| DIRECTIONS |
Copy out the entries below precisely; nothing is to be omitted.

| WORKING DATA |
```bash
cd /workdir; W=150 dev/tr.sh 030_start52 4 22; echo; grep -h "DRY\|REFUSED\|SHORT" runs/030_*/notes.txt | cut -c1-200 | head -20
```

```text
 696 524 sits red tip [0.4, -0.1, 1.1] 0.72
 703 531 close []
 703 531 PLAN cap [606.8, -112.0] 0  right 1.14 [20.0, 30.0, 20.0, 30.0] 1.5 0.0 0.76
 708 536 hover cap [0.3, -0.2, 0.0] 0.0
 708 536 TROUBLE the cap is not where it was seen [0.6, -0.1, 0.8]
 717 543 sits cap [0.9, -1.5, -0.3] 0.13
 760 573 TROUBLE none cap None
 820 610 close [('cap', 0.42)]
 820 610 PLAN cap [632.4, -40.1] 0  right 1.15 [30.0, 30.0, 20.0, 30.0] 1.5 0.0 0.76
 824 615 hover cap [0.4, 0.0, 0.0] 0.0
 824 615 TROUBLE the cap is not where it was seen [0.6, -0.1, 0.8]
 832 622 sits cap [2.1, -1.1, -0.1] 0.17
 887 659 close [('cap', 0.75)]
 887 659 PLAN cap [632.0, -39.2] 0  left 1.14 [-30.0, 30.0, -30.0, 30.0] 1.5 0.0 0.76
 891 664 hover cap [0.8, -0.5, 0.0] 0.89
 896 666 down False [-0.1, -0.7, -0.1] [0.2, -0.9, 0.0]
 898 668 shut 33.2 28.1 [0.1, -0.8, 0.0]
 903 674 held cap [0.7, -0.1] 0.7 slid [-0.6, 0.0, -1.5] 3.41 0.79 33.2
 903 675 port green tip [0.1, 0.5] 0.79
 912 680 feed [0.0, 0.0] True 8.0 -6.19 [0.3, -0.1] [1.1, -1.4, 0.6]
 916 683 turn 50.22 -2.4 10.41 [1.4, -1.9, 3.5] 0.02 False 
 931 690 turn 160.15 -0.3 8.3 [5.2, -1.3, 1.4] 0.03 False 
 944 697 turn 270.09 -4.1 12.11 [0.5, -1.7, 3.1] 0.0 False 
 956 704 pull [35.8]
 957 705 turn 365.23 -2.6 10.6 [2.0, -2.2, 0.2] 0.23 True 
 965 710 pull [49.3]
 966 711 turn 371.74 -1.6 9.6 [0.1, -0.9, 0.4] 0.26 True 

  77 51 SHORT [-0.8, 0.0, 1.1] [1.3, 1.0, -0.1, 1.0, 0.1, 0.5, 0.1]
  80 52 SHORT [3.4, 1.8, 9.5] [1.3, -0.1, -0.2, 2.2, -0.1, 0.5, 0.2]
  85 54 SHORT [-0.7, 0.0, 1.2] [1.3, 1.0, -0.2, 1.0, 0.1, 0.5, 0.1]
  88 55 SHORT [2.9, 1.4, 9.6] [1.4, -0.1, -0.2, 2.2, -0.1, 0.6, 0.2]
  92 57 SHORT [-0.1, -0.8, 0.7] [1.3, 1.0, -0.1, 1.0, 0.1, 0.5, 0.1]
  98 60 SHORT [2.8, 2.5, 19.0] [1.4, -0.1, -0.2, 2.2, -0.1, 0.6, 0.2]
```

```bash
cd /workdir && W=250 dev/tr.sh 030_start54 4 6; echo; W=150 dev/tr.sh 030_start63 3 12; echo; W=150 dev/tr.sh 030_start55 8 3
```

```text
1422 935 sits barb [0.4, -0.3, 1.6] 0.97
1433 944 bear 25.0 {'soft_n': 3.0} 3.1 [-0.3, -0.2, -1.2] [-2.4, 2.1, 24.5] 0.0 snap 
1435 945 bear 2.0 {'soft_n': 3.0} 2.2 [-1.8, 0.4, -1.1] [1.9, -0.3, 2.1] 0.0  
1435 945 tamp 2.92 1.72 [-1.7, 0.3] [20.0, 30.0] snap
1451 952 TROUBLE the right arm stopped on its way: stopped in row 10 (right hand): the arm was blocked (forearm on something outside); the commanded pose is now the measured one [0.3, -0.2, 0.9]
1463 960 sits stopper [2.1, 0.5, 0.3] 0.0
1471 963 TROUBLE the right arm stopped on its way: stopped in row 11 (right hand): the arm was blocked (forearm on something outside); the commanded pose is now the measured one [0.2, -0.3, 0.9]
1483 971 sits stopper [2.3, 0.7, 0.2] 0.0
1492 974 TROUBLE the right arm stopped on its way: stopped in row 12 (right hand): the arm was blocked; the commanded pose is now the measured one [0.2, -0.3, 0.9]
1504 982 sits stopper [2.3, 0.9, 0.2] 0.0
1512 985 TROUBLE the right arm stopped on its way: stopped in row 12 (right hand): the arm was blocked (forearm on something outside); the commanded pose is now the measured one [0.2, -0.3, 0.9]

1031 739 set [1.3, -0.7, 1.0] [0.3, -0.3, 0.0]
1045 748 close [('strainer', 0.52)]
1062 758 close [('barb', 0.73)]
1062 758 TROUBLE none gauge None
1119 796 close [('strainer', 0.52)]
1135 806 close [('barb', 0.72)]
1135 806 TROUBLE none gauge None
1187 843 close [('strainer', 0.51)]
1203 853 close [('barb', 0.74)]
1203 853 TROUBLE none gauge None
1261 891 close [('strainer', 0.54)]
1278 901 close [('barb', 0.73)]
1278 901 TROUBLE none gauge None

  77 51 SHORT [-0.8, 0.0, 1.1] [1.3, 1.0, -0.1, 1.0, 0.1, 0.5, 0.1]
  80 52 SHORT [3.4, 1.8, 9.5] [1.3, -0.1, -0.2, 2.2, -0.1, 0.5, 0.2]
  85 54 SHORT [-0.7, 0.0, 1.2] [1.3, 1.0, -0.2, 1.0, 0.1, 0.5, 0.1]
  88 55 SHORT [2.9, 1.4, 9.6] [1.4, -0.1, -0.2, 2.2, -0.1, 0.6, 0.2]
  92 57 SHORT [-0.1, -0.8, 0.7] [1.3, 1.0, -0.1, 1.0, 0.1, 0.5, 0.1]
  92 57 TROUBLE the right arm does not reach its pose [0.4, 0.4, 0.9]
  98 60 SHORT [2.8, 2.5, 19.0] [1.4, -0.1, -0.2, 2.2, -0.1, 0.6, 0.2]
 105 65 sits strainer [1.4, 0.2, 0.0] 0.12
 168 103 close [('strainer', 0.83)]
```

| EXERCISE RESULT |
```bash
cd /workdir; W=150 dev/tr.sh 030_start52 4 22; echo; grep -h "DRY\|REFUSED\|SHORT" runs/030_*/notes.txt | cut -c1-200 | head -20
```

```text
 696 524 sits red tip [0.4, -0.1, 1.1] 0.72
 703 531 close []
 703 531 PLAN cap [606.8, -112.0] 0  right 1.14 [20.0, 30.0, 20.0, 30.0] 1.5 0.0 0.76
 708 536 hover cap [0.3, -0.2, 0.0] 0.0
 708 536 TROUBLE the cap is not where it was seen [0.6, -0.1, 0.8]
 717 543 sits cap [0.9, -1.5, -0.3] 0.13
 760 573 TROUBLE none cap None
 820 610 close [('cap', 0.42)]
 820 610 PLAN cap [632.4, -40.1] 0  right 1.15 [30.0, 30.0, 20.0, 30.0] 1.5 0.0 0.76
 824 615 hover cap [0.4, 0.0, 0.0] 0.0
 824 615 TROUBLE the cap is not where it was seen [0.6, -0.1, 0.8]
 832 622 sits cap [2.1, -1.1, -0.1] 0.17
 887 659 close [('cap', 0.75)]
 887 659 PLAN cap [632.0, -39.2] 0  left 1.14 [-30.0, 30.0, -30.0, 30.0] 1.5 0.0 0.76
 891 664 hover cap [0.8, -0.5, 0.0] 0.89
 896 666 down False [-0.1, -0.7, -0.1] [0.2, -0.9, 0.0]
 898 668 shut 33.2 28.1 [0.1, -0.8, 0.0]
 903 674 held cap [0.7, -0.1] 0.7 slid [-0.6, 0.0, -1.5] 3.41 0.79 33.2
 903 675 port green tip [0.1, 0.5] 0.79
 912 680 feed [0.0, 0.0] True 8.0 -6.19 [0.3, -0.1] [1.1, -1.4, 0.6]
 916 683 turn 50.22 -2.4 10.41 [1.4, -1.9, 3.5] 0.02 False 
 931 690 turn 160.15 -0.3 8.3 [5.2, -1.3, 1.4] 0.03 False 
 944 697 turn 270.09 -4.1 12.11 [0.5, -1.7, 3.1] 0.0 False 
 956 704 pull [35.8]
 957 705 turn 365.23 -2.6 10.6 [2.0, -2.2, 0.2] 0.23 True 
 965 710 pull [49.3]
 966 711 turn 371.74 -1.6 9.6 [0.1, -0.9, 0.4] 0.26 True 

  77 51 SHORT [-0.8, 0.0, 1.1] [1.3, 1.0, -0.1, 1.0, 0.1, 0.5, 0.1]
  80 52 SHORT [3.4, 1.8, 9.5] [1.3, -0.1, -0.2, 2.2, -0.1, 0.5, 0.2]
  85 54 SHORT [-0.7, 0.0, 1.2] [1.3, 1.0, -0.2, 1.0, 0.1, 0.5, 0.1]
  88 55 SHORT [2.9, 1.4, 9.6] [1.4, -0.1, -0.2, 2.2, -0.1, 0.6, 0.2]
  92 57 SHORT [-0.1, -0.8, 0.7] [1.3, 1.0, -0.1, 1.0, 0.1, 0.5, 0.1]
  98 60 SHORT [2.8, 2.5, 19.0] [1.4, -0.1, -0.2, 2.2, -0.1, 0.6, 0.2]
```

```bash
cd /workdir && W=250 dev/tr.sh 030_start54 4 6; echo; W=150 dev/tr.sh 030_start63 3 12; echo; W=150 dev/tr.sh 030_start55 8 3
```

```text
1422 935 sits barb [0.4, -0.3, 1.6] 0.97
1433 944 bear 25.0 {'soft_n': 3.0} 3.1 [-0.3, -0.2, -1.2] [-2.4, 2.1, 24.5] 0.0 snap 
1435 945 bear 2.0 {'soft_n': 3.0} 2.2 [-1.8, 0.4, -1.1] [1.9, -0.3, 2.1] 0.0  
1435 945 tamp 2.92 1.72 [-1.7, 0.3] [20.0, 30.0] snap
1451 952 TROUBLE the right arm stopped on its way: stopped in row 10 (right hand): the arm was blocked (forearm on something outside); the commanded pose is now the measured one [0.3, -0.2, 0.9]
1463 960 sits stopper [2.1, 0.5, 0.3] 0.0
1471 963 TROUBLE the right arm stopped on its way: stopped in row 11 (right hand): the arm was blocked (forearm on something outside); the commanded pose is now the measured one [0.2, -0.3, 0.9]
1483 971 sits stopper [2.3, 0.7, 0.2] 0.0
1492 974 TROUBLE the right arm stopped on its way: stopped in row 12 (right hand): the arm was blocked; the commanded pose is now the measured one [0.2, -0.3, 0.9]
1504 982 sits stopper [2.3, 0.9, 0.2] 0.0
1512 985 TROUBLE the right arm stopped on its way: stopped in row 12 (right hand): the arm was blocked (forearm on something outside); the commanded pose is now the measured one [0.2, -0.3, 0.9]

1031 739 set [1.3, -0.7, 1.0] [0.3, -0.3, 0.0]
1045 748 close [('strainer', 0.52)]
1062 758 close [('barb', 0.73)]
1062 758 TROUBLE none gauge None
1119 796 close [('strainer', 0.52)]
1135 806 close [('barb', 0.72)]
1135 806 TROUBLE none gauge None
1187 843 close [('strainer', 0.51)]
1203 853 close [('barb', 0.74)]
1203 853 TROUBLE none gauge None
1261 891 close [('strainer', 0.54)]
1278 901 close [('barb', 0.73)]
1278 901 TROUBLE none gauge None

  77 51 SHORT [-0.8, 0.0, 1.1] [1.3, 1.0, -0.1, 1.0, 0.1, 0.5, 0.1]
  80 52 SHORT [3.4, 1.8, 9.5] [1.3, -0.1, -0.2, 2.2, -0.1, 0.5, 0.2]
  85 54 SHORT [-0.7, 0.0, 1.2] [1.3, 1.0, -0.2, 1.0, 0.1, 0.5, 0.1]
  88 55 SHORT [2.9, 1.4, 9.6] [1.4, -0.1, -0.2, 2.2, -0.1, 0.6, 0.2]
  92 57 SHORT [-0.1, -0.8, 0.7] [1.3, 1.0, -0.1, 1.0, 0.1, 0.5, 0.1]
  92 57 TROUBLE the right arm does not reach its pose [0.4, 0.4, 0.9]
  98 60 SHORT [2.8, 2.5, 19.0] [1.4, -0.1, -0.2, 2.2, -0.1, 0.6, 0.2]
 105 65 sits strainer [1.4, 0.2, 0.0] 0.12
 168 103 close [('strainer', 0.83)]
```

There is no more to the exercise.